Immunoglobulin Supplementation Practices and Effects During Pediatric B-Cell Acute Lymphoblastic Leukemia Therapy

Although some children with B-cell acute lymphoblastic leukemia (B-ALL) receive intravenous immunoglobulin (IVIG) during conventional therapy, supplementation practices vary, and data describing the indications and their impact are lacking. In this single-institution cohort of children with B-ALL receiving conventional chemotherapy, we evaluate associations of patient and disease characteristics with IVIG supplementation, describe infection-related outcomes by IVIG receipt, and describe outcomes after IVIG supplementation. Multivariable logistic regression models identified factors associated with IVIG receipt. Of 373 eligible patients with B-ALL who did not receive immune therapy, 251 (67.3%) had an IgG level checked, and 114 (30.6%) received IVIG. The median IgG nadir was lower in IVIG recipients versus nonrecipients (404 vs. 675 mg/dL, P <0.01).
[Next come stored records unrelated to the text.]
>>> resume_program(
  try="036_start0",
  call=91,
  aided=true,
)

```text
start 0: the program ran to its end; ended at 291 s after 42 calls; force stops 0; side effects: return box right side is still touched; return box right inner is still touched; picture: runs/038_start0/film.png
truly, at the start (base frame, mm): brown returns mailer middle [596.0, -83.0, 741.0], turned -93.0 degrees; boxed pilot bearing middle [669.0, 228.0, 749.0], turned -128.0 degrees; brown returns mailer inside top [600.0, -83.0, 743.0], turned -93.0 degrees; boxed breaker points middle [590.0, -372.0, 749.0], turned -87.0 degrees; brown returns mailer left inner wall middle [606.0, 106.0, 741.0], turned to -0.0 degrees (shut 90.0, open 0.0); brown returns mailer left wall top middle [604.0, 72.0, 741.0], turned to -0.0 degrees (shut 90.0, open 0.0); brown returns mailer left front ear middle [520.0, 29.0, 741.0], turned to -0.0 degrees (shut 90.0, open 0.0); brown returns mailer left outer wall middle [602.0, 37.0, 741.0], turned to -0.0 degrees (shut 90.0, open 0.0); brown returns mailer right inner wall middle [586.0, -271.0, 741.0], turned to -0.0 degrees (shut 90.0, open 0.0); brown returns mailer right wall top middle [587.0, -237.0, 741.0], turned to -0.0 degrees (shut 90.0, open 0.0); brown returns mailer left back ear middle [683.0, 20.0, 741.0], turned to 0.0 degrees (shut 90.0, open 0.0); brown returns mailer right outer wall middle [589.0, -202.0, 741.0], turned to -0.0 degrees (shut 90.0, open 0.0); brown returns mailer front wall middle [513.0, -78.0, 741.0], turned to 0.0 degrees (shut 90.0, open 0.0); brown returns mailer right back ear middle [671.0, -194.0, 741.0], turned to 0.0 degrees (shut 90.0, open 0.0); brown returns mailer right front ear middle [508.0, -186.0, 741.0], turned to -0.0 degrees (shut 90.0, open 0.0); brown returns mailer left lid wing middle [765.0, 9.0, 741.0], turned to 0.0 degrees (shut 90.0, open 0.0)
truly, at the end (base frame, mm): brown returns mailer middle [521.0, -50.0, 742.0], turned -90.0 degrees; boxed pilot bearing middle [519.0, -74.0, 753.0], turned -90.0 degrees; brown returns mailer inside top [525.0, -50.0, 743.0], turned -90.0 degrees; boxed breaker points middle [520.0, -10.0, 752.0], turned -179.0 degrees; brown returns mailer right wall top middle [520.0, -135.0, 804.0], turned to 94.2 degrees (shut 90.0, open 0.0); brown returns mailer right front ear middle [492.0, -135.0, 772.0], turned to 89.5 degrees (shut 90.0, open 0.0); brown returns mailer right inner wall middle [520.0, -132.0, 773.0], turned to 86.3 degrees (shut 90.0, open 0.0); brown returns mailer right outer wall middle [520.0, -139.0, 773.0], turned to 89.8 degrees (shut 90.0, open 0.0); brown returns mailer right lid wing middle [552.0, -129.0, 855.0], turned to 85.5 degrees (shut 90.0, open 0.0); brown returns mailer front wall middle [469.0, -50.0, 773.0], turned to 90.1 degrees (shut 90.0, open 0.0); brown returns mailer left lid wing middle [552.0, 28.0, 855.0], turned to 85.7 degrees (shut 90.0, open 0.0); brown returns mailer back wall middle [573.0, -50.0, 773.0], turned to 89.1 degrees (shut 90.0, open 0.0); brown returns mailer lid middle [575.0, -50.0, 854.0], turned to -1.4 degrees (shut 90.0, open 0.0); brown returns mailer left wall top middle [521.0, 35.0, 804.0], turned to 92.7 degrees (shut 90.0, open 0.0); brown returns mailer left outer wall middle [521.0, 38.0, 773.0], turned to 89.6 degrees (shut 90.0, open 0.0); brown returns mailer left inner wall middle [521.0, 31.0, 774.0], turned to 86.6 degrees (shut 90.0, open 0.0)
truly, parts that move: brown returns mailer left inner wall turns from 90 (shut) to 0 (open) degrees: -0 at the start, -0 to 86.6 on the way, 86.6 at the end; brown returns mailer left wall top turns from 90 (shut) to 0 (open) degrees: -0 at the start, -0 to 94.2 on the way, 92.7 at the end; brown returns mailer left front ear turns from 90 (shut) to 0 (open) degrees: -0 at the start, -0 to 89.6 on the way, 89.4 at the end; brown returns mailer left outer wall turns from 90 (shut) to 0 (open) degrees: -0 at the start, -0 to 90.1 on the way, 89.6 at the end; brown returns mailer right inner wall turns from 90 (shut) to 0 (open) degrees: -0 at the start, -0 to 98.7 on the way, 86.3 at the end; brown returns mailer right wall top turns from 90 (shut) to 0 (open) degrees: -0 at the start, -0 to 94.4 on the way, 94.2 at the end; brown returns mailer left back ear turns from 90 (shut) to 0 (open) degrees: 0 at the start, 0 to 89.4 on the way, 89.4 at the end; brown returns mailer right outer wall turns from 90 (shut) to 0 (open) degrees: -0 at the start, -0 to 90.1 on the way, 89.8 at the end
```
IVIG recipients were younger at diagnosis (4 vs. 6 y, P <0.01) and had a larger number of severe infections per 1000 leukemia treatment days (4.2 vs. 2.5, P <0.01). In adjusted models, the odds of IVIG administration were lower for non-white patients (OR=0.43, 95% CI=0.22-0.83), higher for patients with >2 severe infections during treatment (OR=2.57, 95% CI=1.28-5.18), and higher for National Cancer Institute standard risk patients with IgG nadir <500 mg/dL (OR=7.45, 95% CI=3.54-15.70). For IVIG recipients, the rate of emergency department visits, severe infections, and febrile neutropenia episodes was 5.4, 1.9, and 1.1 per 1000 treatment days, respectively, during IVIG supplementation. Among children with B-ALL receiving conventional chemotherapy, clinical characteristics differ between IVIG recipients and nonrecipients. Uniform IgG measurements during therapy may guide supplementation decisions, especially in the era of frontline immunotherapy.